Systemic antifungal therapy for tinea capitis in children.Cochrane Database Syst Rev. 2007 Oct 17CD
Tinea capitis is a common contagious fungal infection of the scalp in children. Systemic therapy is required for treatment and to prevent spread.
To assess the effects of systemic anti-fungal drugs for tinea capitis in children.

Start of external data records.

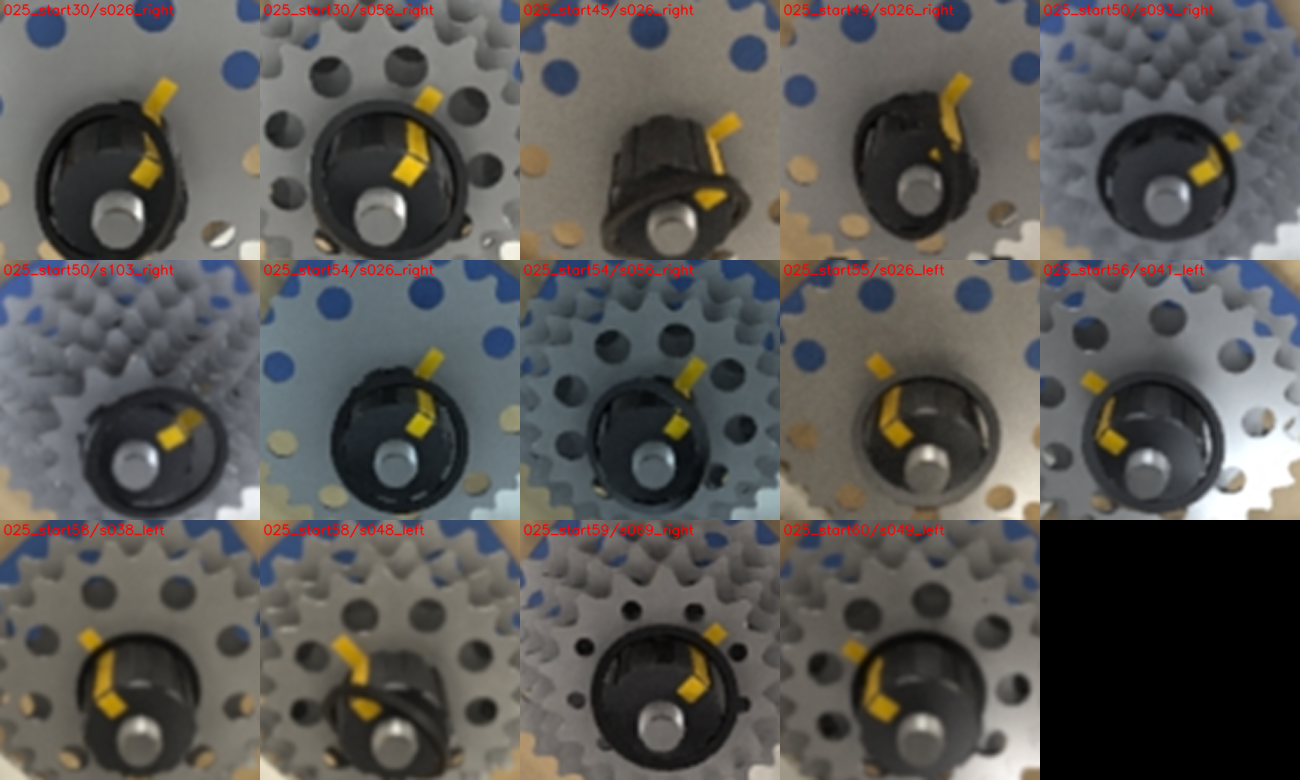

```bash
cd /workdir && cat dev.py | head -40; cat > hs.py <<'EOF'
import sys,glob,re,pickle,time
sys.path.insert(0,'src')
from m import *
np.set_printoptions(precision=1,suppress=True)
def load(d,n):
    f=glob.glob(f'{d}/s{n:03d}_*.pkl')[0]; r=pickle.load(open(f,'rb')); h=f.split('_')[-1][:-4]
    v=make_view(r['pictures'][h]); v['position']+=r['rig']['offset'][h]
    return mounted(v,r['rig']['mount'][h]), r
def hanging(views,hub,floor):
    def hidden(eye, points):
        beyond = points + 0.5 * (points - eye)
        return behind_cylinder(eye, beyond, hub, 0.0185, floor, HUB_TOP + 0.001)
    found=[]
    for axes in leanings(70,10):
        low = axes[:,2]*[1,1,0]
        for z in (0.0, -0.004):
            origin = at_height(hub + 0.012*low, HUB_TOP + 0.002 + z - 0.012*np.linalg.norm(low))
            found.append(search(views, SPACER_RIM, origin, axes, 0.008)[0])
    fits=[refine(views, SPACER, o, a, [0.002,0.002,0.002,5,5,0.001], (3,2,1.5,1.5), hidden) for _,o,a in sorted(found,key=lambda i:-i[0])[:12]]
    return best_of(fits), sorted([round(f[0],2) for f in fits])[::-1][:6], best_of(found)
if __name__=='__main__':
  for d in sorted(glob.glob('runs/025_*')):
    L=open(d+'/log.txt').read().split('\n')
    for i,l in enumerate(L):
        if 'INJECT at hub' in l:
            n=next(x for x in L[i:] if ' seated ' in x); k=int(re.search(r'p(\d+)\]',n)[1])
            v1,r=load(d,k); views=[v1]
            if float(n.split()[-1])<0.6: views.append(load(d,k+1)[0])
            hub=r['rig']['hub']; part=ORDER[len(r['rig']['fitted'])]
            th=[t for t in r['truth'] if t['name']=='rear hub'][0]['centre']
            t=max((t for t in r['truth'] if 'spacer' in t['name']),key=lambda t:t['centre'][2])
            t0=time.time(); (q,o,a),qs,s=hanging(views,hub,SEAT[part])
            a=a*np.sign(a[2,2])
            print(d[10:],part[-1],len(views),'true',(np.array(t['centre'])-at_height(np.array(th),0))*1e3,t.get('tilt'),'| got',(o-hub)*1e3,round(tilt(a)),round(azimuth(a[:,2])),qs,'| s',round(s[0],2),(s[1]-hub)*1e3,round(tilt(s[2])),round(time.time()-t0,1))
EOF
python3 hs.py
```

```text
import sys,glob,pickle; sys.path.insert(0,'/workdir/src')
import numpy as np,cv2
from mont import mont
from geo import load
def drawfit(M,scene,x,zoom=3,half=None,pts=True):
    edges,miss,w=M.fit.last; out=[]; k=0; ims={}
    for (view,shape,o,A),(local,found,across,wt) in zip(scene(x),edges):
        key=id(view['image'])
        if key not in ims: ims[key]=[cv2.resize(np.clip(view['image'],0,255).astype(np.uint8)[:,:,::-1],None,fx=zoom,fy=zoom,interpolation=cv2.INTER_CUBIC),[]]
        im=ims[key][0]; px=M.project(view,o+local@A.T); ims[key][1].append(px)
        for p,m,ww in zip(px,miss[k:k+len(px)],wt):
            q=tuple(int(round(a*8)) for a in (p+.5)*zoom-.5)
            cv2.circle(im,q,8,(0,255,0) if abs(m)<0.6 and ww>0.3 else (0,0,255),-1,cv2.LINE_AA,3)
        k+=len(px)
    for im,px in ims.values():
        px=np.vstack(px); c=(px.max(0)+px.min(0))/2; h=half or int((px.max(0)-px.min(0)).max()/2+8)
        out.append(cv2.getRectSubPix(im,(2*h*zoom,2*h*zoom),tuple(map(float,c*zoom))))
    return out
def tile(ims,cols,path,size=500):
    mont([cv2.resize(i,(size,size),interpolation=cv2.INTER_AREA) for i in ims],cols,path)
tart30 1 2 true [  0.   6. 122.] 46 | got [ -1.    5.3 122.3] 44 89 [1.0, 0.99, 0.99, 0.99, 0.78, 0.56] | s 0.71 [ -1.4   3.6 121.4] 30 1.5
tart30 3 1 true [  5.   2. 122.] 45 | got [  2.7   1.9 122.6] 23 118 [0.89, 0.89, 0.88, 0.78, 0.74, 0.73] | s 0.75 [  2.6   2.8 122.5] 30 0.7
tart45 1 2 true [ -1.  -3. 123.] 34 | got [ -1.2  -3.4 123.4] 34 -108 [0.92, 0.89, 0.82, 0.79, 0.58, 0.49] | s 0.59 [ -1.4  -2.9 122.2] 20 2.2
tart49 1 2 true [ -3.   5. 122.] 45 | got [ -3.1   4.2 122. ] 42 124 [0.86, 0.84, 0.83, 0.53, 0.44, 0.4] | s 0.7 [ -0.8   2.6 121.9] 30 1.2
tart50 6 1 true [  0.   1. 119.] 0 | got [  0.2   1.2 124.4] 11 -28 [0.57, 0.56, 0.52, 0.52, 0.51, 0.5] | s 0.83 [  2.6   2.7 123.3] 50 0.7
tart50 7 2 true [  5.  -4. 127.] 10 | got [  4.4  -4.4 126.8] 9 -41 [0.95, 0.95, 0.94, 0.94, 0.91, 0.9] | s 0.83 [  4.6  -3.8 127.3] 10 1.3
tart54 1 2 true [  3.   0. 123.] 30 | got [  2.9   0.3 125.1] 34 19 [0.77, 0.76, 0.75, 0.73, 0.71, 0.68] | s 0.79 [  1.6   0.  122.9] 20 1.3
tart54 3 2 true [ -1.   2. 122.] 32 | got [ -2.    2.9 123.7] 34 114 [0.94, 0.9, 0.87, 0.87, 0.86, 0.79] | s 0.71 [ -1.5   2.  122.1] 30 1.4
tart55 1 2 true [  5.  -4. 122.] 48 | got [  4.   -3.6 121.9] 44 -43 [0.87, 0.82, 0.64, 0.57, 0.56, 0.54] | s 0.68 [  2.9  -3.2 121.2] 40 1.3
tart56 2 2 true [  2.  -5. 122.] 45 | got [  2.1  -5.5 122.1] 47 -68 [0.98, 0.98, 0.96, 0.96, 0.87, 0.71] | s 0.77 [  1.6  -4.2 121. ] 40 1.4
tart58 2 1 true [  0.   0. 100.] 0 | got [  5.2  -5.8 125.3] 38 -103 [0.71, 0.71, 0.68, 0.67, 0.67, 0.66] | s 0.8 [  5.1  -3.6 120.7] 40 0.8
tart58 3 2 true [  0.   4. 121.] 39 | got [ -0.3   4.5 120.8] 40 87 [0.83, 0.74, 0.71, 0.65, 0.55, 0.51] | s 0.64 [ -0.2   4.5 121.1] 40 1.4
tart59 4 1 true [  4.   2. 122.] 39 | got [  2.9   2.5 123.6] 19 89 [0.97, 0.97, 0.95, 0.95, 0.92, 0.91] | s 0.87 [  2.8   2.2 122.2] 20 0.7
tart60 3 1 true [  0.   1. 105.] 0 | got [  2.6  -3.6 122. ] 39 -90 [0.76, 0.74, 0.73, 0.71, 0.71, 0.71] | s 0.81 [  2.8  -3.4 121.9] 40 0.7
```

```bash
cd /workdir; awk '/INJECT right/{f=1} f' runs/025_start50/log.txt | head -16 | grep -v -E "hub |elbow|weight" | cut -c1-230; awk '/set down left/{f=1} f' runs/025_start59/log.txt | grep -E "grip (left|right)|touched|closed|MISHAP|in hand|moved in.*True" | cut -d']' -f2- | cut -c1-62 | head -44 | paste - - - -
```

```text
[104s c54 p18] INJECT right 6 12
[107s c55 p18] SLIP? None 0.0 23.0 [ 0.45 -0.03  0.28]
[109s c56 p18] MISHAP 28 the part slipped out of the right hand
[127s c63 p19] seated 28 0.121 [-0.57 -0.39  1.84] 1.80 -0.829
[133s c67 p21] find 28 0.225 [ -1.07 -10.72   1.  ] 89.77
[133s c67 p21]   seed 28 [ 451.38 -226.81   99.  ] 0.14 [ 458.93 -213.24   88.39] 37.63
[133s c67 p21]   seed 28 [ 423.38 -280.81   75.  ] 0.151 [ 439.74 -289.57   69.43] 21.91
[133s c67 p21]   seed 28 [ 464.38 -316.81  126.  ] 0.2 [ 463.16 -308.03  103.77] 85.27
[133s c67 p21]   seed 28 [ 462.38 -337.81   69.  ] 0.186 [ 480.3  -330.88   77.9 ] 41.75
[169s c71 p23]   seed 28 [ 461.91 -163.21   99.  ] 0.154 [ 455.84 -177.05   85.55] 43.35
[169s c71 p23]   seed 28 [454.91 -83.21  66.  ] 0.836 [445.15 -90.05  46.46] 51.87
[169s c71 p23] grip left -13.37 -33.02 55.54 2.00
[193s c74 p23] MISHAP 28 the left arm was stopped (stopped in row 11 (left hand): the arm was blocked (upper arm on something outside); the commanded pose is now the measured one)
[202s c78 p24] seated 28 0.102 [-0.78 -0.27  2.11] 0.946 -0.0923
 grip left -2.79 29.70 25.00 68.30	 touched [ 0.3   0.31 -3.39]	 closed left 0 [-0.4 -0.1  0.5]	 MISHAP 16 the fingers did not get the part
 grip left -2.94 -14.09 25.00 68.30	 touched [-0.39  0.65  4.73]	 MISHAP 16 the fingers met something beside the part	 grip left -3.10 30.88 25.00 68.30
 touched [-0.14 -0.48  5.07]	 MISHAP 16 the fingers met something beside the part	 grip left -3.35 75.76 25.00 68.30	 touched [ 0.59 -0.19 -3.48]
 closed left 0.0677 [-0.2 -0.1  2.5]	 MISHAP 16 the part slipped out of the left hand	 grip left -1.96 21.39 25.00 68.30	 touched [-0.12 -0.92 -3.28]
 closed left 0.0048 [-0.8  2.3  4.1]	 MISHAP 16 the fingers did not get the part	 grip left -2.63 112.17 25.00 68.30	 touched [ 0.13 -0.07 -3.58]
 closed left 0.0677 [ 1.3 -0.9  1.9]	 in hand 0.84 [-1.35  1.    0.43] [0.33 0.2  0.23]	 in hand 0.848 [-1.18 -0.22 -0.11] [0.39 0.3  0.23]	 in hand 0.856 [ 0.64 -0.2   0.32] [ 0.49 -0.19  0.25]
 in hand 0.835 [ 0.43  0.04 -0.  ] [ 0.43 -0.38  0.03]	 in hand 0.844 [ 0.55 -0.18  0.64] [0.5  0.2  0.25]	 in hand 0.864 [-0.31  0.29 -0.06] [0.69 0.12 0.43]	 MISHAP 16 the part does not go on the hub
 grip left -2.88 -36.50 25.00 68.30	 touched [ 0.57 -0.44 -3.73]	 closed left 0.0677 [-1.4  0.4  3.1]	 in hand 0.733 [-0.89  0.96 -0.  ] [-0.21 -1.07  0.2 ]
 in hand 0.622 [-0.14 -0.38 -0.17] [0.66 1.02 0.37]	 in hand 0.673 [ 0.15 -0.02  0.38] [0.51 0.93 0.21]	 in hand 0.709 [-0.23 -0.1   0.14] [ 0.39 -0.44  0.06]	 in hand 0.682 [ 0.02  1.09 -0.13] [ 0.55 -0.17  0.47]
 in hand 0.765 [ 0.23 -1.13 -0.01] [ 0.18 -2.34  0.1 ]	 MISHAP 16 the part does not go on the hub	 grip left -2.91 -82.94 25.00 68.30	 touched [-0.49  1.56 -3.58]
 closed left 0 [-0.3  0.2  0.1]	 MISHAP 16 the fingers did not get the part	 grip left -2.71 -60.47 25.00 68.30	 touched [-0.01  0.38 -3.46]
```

We searched the Cochrane Skin Group Specialised Register (June 2005), the Cochrane Central Register of Controlled Trials (The Cochrane Library Issue 2, 2005), MEDLINE (2003 to June 2005), EMBASE (2003 to June 2005), LILACS (1982 to July 2005), CINAHL (1982 to July 2005), the ACP journal club (1991 to July 2005) and Healthstar (1975 to July 2005).
Randomised controlled trials (RCTs) that evaluated systemic antifungal therapy in people with normal immunity under the age of 18 who had tinea capitis confirmed by microscopy or growth of dermatophytes in culture or both.
DATA COLLECTION AND ANALYSIS
At least two authors independently examined each retrieved trial for eligibility and quality.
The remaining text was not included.